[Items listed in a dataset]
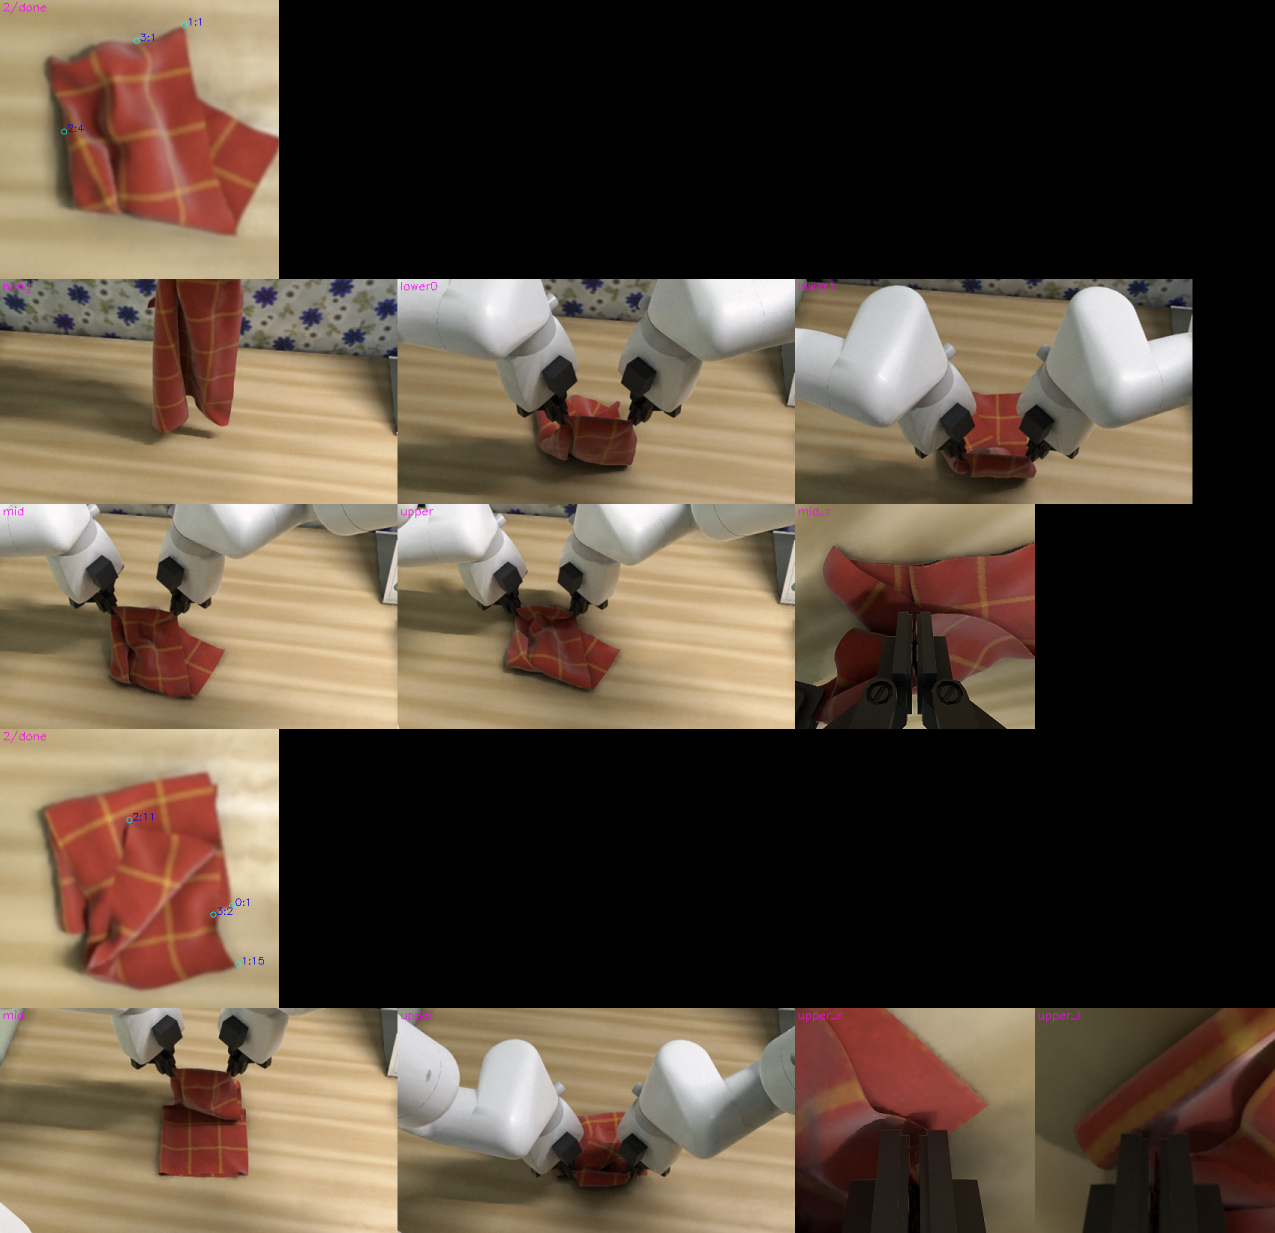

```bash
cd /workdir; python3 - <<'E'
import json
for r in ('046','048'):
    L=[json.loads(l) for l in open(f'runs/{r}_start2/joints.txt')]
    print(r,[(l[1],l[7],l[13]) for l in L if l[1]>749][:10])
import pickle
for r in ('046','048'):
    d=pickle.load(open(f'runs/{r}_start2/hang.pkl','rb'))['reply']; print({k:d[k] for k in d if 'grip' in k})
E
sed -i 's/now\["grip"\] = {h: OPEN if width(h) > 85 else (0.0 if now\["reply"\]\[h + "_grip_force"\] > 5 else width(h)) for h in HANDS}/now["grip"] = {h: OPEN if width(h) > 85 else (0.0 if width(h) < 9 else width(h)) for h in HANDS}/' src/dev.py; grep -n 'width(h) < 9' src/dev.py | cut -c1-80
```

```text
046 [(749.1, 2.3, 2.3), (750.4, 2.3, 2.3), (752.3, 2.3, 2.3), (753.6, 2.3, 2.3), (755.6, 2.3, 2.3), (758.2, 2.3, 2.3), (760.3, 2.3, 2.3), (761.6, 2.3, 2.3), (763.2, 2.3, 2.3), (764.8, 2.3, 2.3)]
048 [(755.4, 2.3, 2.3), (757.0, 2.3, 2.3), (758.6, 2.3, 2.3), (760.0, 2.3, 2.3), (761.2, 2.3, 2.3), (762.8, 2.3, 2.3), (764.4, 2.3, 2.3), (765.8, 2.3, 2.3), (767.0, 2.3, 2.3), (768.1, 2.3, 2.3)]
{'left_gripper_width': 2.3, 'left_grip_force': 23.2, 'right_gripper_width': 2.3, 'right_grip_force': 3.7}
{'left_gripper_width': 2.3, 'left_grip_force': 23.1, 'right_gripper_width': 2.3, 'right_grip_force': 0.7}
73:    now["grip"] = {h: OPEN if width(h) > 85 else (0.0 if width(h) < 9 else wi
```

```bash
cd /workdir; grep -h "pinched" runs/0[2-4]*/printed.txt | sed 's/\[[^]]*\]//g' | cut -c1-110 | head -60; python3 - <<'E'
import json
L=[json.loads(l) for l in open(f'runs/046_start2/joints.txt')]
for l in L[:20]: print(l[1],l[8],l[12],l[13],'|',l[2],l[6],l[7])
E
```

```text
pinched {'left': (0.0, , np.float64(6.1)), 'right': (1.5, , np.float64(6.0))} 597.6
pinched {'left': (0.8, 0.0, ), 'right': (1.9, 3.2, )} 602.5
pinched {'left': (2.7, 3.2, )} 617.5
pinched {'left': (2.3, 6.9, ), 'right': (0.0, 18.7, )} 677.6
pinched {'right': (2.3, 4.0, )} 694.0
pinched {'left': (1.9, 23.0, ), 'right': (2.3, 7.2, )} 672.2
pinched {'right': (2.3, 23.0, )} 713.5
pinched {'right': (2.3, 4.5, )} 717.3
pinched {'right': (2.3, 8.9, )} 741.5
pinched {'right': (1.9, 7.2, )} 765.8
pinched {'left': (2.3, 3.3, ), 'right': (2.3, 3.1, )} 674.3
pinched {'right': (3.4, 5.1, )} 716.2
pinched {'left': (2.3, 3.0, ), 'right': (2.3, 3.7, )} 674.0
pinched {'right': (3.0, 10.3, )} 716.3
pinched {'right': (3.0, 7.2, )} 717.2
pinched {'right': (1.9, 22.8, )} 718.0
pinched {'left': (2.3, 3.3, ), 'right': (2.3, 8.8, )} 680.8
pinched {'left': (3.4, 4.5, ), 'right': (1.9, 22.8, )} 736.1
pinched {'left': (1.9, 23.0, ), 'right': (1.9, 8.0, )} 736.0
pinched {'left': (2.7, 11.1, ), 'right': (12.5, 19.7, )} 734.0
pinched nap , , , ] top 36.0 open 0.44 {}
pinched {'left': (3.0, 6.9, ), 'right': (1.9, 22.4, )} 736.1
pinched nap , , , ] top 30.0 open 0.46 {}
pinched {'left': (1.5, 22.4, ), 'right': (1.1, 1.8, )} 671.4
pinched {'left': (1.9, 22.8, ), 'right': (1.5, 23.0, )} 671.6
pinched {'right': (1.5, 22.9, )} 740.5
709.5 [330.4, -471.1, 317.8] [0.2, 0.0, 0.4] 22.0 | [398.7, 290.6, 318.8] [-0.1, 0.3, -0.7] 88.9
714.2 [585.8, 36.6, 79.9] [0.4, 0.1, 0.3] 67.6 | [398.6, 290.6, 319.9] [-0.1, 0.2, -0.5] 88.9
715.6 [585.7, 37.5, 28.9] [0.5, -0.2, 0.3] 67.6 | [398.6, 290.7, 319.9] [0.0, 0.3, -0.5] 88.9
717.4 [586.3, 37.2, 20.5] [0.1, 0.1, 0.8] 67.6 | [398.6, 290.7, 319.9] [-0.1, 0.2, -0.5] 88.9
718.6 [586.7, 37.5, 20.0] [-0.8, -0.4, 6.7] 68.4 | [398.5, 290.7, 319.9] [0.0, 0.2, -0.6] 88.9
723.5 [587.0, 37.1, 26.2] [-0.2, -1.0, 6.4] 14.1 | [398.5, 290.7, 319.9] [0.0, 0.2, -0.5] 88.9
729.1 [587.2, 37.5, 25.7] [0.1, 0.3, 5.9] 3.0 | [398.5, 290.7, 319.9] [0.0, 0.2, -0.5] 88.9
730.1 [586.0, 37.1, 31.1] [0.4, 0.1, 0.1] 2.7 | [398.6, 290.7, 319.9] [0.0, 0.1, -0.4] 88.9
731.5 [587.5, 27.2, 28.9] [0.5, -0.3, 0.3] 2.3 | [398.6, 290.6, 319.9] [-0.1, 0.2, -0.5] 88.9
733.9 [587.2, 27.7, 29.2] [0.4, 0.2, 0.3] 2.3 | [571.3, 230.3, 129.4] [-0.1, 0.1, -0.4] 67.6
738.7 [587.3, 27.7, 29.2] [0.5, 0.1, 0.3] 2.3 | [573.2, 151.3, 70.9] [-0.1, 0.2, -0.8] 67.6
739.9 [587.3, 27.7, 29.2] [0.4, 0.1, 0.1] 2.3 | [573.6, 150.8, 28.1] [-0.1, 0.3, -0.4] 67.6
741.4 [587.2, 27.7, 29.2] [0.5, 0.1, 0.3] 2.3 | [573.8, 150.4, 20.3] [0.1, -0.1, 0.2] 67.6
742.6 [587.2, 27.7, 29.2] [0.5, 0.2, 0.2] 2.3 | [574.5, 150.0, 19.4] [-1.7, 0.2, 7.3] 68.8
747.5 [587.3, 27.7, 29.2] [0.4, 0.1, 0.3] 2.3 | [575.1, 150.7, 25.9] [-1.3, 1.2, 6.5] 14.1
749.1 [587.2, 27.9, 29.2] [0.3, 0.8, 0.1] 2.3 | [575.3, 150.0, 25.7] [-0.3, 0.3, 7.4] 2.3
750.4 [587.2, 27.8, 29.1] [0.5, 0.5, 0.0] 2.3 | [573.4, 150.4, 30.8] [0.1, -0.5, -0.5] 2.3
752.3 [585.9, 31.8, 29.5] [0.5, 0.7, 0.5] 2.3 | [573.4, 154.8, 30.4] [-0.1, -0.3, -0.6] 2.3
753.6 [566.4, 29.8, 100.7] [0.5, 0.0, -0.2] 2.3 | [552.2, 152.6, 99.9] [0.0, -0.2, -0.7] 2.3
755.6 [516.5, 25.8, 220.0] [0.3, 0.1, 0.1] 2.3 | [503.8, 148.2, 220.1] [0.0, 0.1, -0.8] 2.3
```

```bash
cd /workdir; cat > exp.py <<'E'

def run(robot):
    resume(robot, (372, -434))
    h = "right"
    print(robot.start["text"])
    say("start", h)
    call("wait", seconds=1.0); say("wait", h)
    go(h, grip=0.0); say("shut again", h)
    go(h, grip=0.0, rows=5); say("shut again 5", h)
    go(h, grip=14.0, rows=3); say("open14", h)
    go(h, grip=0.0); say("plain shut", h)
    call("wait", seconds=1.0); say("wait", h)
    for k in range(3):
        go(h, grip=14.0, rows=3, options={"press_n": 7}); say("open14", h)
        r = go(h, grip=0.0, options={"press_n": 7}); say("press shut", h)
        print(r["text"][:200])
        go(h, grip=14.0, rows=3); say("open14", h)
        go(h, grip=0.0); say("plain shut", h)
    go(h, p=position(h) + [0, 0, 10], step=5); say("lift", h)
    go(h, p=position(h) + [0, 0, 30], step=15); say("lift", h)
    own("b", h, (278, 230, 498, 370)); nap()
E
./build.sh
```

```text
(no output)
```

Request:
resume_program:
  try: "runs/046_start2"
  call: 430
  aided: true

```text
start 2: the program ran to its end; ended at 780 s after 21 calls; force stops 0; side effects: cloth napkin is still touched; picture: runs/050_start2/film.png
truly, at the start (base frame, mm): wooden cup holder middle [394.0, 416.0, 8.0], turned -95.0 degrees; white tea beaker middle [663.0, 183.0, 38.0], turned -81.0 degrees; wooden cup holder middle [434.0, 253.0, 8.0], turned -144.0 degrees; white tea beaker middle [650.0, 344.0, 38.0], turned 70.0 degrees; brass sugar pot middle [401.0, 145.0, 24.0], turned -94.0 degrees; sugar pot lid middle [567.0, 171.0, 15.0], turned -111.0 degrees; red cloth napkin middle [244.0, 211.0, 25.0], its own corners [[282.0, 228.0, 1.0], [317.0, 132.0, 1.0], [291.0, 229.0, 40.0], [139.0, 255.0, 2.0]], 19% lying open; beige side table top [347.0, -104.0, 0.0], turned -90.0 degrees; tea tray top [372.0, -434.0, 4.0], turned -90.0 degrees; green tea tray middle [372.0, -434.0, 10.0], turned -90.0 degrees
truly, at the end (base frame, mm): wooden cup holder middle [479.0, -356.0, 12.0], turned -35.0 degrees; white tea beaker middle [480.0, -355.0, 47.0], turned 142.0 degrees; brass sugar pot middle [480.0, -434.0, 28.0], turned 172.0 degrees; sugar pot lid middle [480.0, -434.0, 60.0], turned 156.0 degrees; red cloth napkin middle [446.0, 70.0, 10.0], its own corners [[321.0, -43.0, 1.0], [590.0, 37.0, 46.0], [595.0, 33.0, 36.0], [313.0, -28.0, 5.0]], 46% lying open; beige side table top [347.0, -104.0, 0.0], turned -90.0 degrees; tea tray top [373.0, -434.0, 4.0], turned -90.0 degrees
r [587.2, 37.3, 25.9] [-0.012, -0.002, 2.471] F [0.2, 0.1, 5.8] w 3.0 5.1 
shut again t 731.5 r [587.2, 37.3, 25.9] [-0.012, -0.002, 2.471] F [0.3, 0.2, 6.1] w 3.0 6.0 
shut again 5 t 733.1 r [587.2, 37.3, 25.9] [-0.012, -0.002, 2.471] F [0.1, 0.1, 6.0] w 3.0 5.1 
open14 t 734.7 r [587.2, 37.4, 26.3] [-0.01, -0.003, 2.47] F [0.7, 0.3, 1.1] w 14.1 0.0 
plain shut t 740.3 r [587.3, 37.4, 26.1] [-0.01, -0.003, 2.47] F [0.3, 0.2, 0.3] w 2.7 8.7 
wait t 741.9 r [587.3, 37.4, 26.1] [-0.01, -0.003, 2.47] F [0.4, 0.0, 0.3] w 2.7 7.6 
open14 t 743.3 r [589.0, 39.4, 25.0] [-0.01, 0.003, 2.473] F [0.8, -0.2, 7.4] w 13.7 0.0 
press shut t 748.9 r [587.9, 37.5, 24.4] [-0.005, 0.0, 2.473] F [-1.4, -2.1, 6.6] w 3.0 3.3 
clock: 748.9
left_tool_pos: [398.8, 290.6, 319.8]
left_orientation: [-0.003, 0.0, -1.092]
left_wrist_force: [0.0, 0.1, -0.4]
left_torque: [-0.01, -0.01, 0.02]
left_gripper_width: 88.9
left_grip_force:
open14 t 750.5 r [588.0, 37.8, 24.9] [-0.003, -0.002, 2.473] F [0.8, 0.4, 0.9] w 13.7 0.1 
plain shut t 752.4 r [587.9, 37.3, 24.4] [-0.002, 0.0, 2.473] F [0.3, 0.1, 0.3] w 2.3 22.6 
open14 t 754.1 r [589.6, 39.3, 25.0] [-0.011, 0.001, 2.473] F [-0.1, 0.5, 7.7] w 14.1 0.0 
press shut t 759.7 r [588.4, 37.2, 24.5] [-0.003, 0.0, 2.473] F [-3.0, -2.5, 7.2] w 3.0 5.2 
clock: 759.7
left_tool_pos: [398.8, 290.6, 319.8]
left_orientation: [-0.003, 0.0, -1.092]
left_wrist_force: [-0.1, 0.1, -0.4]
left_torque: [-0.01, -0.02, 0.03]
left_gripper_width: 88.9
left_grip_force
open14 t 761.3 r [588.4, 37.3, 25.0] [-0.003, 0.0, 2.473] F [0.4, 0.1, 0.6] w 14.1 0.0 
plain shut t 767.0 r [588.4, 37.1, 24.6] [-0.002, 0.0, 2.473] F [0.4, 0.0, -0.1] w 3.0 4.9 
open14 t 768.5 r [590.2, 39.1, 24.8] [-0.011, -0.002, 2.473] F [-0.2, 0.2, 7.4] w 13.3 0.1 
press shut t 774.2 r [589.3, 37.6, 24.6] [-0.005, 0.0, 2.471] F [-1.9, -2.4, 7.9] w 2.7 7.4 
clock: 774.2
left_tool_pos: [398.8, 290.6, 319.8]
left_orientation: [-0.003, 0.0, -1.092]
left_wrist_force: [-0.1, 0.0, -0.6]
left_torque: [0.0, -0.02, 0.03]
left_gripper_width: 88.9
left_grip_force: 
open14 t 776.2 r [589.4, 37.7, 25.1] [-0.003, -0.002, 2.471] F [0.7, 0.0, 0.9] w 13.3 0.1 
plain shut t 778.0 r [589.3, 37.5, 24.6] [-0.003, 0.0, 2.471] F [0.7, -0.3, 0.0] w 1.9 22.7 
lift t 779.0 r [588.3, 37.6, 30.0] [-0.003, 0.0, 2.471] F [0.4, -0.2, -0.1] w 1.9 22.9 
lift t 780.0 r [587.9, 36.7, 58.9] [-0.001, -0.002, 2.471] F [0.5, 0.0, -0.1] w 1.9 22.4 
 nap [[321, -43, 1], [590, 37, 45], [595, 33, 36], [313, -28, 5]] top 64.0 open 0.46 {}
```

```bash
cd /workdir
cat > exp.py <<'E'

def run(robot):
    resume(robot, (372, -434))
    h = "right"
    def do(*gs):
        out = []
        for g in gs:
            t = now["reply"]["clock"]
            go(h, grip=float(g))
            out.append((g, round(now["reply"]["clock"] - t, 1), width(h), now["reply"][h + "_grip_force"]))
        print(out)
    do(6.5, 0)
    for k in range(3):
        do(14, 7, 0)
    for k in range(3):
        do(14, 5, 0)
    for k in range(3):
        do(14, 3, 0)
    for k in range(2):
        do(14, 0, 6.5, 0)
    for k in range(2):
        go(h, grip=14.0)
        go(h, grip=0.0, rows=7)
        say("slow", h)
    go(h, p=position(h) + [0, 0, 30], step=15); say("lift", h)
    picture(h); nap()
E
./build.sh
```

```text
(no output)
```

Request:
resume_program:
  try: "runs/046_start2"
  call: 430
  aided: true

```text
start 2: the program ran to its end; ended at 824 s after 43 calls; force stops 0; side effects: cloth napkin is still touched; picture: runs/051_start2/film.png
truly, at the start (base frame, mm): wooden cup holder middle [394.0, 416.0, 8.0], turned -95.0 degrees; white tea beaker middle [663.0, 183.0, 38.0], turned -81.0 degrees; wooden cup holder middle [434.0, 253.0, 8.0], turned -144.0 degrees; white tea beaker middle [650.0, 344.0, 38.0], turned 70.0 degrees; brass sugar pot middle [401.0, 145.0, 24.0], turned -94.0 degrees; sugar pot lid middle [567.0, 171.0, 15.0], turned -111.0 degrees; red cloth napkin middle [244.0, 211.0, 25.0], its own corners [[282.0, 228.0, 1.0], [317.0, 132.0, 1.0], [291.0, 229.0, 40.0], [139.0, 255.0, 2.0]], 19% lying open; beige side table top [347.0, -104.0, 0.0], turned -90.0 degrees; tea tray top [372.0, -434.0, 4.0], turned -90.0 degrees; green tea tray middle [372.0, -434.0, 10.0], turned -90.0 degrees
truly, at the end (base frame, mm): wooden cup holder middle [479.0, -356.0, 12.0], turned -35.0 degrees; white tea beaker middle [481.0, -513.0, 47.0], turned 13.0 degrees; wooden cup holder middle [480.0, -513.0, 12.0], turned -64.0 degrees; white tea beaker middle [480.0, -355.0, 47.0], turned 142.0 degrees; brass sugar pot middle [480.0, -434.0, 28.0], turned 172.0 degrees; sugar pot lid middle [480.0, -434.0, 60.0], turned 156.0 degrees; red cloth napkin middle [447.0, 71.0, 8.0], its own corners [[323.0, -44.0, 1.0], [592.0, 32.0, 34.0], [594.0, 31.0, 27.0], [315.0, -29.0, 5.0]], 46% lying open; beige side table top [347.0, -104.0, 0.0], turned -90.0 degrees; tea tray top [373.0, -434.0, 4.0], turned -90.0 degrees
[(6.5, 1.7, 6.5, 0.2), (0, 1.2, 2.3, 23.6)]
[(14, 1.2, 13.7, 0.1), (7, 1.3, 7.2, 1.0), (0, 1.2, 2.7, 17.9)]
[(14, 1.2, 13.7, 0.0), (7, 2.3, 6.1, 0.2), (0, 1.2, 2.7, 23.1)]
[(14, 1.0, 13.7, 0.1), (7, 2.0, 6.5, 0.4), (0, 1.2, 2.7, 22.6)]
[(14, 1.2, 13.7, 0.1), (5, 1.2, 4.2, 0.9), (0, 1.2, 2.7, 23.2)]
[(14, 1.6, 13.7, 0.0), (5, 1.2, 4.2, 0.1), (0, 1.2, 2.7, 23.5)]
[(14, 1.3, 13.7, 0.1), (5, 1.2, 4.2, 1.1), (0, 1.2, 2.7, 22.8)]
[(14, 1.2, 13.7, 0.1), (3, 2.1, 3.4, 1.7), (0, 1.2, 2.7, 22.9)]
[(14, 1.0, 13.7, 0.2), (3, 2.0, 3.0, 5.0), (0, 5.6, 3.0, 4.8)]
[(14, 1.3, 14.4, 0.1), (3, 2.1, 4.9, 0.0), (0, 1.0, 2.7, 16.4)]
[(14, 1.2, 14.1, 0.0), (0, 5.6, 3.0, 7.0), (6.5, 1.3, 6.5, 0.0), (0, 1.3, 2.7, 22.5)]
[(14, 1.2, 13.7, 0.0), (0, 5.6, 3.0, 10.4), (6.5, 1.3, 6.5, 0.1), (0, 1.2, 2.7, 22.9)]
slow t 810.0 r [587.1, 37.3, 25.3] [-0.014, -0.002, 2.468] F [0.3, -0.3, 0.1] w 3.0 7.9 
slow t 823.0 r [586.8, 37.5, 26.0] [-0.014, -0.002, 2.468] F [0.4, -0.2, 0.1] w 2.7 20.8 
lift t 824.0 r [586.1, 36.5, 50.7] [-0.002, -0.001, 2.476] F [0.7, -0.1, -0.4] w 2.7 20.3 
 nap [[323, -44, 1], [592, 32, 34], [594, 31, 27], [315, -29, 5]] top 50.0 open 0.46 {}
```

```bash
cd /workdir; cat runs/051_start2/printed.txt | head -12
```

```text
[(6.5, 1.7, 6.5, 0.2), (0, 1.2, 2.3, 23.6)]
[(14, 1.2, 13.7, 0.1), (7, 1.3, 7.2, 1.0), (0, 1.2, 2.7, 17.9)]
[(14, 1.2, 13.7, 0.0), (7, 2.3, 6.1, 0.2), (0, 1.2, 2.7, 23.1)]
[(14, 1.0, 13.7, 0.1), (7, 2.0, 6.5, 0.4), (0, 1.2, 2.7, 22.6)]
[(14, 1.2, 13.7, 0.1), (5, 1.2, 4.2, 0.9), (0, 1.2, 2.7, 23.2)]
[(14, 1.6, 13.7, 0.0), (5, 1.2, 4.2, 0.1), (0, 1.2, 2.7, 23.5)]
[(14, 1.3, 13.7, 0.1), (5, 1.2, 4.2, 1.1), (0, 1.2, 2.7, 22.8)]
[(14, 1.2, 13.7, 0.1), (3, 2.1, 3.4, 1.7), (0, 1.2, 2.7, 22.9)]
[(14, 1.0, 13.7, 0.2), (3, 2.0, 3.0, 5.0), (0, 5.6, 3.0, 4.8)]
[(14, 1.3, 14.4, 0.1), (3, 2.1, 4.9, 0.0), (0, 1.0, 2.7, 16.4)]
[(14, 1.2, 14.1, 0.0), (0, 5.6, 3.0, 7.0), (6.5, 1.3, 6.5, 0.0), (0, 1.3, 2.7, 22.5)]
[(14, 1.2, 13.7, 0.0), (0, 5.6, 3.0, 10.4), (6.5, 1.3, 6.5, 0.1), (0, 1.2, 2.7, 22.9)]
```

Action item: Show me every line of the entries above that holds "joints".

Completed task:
    L=[json.loads(l) for l in open(f'runs/{r}_start2/joints.txt')]
L=[json.loads(l) for l in open(f'runs/046_start2/joints.txt')]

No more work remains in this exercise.